Single-photon superabsorption in CsPbBr perovskite quantum dots.

The absorption of light via interband optical transitions plays a key role in nature and applied technology, enabling efficient photosynthesis and photovoltaic cells, fast photodetectors or sensitive (quantum) light-matter interfaces. In many such photonic systems, enhancing the light absorption strength would be beneficial for yielding higher device efficiency and enhanced speed or sensitivity. So far, however, cavity-free light absorbers feature poorly engineerable absorption rates, consistent with the notion that the coupling strength between the initial and final states is an intrinsic material parameter.
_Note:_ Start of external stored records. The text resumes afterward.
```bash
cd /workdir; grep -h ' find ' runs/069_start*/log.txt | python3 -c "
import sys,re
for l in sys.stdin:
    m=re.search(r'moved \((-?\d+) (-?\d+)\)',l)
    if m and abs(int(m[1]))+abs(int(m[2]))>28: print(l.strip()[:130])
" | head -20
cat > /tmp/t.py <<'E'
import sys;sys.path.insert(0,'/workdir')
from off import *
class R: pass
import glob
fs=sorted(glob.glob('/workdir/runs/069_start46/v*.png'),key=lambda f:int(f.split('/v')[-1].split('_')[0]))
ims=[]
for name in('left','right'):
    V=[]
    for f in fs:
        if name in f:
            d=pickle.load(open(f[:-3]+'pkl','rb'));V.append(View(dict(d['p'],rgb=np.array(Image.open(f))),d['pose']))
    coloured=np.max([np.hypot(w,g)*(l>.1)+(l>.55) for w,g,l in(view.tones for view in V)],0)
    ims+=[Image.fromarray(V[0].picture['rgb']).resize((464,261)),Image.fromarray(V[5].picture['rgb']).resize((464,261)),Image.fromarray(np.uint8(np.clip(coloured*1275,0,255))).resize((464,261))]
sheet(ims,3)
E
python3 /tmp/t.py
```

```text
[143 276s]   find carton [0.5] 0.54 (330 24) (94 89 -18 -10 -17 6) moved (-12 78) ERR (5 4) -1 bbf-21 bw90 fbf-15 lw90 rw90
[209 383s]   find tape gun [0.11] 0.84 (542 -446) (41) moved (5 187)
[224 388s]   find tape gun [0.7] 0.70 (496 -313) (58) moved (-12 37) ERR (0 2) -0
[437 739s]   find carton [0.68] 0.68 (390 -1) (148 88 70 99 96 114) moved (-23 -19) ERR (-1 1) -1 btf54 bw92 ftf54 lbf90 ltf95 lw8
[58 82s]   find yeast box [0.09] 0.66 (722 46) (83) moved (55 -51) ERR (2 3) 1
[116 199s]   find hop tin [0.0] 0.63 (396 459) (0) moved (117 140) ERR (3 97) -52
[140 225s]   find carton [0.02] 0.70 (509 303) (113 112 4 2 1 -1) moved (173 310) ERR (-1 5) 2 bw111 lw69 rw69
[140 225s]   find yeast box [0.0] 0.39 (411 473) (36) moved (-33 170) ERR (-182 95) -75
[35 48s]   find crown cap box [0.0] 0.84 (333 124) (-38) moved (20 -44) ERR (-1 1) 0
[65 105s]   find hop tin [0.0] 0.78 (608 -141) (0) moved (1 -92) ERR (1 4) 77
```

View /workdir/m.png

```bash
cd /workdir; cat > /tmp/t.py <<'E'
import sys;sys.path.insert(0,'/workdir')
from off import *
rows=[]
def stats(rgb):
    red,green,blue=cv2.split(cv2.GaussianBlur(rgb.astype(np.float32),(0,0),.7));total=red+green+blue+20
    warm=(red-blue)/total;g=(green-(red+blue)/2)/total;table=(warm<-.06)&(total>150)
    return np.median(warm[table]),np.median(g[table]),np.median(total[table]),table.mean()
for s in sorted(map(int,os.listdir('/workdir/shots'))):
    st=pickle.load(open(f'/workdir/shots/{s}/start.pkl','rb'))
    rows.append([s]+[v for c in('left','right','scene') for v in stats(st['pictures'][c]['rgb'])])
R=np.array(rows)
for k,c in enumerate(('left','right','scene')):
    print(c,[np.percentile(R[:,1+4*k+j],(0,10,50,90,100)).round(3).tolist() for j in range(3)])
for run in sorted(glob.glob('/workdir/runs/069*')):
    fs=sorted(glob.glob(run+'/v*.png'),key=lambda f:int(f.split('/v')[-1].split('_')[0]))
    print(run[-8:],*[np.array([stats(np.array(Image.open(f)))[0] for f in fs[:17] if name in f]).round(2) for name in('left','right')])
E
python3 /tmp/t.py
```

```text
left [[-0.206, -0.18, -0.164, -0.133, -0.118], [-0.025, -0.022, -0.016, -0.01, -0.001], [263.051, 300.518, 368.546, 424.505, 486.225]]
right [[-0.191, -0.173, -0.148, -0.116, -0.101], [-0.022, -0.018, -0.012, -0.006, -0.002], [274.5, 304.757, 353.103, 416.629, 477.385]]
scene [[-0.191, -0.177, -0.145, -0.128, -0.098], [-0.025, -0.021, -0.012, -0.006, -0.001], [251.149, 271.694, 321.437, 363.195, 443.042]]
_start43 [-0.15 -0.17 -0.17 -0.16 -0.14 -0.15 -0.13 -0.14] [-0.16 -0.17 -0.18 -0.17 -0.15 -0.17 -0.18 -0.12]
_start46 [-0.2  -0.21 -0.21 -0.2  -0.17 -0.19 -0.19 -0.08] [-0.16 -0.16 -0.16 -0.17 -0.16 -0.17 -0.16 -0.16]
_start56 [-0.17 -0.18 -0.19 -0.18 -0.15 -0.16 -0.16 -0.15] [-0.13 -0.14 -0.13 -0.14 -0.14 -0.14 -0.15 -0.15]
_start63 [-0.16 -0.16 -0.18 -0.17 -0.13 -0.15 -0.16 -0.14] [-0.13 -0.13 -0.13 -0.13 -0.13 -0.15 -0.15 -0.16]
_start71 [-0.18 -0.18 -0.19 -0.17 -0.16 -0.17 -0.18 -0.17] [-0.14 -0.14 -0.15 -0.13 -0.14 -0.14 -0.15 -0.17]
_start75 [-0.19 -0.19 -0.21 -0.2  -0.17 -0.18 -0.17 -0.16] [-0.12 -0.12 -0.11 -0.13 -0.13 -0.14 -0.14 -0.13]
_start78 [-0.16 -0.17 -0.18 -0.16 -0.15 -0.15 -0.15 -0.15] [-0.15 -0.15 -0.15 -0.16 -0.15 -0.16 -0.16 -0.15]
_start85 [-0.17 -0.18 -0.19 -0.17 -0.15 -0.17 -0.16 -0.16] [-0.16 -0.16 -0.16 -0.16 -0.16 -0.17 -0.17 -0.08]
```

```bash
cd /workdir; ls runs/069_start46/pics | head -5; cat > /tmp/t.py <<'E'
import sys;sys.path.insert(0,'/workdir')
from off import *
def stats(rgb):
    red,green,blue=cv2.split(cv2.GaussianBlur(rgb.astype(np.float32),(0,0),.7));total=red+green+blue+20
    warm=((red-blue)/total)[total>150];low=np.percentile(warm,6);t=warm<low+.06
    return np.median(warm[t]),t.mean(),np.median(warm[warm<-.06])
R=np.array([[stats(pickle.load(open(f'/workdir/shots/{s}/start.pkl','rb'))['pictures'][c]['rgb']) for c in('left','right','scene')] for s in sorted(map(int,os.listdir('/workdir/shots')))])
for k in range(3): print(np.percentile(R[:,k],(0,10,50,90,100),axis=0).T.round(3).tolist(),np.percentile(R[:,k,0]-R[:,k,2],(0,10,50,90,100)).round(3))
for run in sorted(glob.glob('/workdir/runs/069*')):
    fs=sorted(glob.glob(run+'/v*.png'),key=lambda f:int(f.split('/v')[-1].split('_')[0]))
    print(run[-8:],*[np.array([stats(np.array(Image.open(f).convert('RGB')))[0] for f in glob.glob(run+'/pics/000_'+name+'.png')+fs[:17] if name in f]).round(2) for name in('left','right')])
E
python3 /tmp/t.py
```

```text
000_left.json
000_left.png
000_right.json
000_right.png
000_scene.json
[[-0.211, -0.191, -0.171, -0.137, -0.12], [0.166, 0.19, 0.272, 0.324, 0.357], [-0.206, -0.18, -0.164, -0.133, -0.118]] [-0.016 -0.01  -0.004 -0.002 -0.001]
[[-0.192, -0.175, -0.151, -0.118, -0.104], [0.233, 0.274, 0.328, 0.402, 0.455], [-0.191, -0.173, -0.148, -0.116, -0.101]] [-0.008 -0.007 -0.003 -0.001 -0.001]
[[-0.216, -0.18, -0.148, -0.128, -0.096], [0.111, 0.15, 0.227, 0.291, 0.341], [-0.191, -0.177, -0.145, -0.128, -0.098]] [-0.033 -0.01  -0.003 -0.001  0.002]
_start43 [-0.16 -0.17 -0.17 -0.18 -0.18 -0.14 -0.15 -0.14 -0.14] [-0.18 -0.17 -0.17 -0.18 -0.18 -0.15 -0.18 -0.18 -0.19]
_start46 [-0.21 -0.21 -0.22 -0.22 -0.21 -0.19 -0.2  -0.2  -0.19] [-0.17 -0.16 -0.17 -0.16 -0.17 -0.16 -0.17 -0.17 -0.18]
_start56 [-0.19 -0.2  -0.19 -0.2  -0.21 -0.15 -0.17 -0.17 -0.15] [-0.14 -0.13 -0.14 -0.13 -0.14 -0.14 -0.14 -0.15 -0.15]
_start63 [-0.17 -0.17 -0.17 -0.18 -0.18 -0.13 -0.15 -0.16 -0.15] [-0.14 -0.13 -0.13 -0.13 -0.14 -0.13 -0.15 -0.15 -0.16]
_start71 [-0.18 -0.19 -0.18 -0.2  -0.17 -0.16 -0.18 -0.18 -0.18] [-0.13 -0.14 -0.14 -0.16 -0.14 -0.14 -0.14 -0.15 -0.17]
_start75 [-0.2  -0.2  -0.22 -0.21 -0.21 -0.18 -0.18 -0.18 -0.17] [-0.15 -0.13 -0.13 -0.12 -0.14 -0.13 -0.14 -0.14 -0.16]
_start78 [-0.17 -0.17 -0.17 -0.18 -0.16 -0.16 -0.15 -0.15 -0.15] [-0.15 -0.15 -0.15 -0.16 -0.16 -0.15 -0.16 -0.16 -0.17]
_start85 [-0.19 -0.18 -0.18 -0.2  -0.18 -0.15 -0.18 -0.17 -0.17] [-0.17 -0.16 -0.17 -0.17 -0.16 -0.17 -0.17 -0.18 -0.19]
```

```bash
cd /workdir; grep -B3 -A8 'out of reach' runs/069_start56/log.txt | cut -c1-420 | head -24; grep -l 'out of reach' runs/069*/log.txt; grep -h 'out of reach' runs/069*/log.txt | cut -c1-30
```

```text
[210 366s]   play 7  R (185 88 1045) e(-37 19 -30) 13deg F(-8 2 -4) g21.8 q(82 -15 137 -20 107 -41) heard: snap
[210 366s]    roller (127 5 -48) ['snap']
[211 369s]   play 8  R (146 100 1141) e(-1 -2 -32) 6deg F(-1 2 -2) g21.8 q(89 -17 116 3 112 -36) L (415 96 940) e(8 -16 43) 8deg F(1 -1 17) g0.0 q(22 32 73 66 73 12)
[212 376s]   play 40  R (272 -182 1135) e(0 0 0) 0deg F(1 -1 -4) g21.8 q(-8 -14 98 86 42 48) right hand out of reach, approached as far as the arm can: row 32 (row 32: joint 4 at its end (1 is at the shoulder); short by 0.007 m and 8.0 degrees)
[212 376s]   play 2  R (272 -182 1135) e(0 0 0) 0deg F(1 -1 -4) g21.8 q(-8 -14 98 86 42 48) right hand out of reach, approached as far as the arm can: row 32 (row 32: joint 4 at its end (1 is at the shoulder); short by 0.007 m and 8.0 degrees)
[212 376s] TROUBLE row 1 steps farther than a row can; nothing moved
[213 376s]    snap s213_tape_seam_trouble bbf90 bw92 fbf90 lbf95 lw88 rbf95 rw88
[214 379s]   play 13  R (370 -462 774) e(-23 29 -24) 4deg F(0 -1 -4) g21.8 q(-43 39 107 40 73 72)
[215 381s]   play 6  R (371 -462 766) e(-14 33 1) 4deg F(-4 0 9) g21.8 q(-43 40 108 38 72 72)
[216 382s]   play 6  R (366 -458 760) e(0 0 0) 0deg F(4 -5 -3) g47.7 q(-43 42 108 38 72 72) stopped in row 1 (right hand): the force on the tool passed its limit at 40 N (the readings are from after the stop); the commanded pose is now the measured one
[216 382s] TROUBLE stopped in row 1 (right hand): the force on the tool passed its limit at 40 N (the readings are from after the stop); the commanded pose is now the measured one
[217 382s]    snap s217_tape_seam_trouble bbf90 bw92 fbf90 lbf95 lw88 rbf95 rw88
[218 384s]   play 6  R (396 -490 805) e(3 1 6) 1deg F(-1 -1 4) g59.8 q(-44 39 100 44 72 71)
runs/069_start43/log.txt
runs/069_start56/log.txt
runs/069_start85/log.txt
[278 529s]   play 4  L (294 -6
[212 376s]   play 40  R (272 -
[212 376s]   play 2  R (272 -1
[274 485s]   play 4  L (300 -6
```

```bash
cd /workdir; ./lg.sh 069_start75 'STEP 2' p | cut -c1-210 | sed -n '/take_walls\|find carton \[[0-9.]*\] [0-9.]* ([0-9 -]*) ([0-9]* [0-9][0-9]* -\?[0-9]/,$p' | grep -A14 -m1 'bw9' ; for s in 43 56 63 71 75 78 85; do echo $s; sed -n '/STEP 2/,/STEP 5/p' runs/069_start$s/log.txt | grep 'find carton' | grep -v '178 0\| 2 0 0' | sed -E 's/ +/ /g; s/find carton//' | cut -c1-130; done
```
By contrast, greatly enhanced absorption rates had been theoretically predicted for superradiant systems, which feature giant oscillator strength through spatially extended coherent oscillations of the electron polarization. Unlike for emission processes, however, experimental realizations of superradiance in absorption-'superabsorption'-remain sparse and require complicated excited-state engineering approaches. Here we report superabsorption by the time reversal of single-photon superradiance in large CsPbBr perovskite quantum dots. Optical spectroscopy reveals a bandgap absorption that strongly increases with the quantum dot volume, consistent with a giant exciton wavefunction. Configuration-interaction calculations, quantitatively agreeing with the experiment, attribute the observed single-photon superabsorption to strong electron-hole pair-state correlations. The approach brings new opportunities for the development of more efficient optoelectronic devices and quantum light-matter interfaces.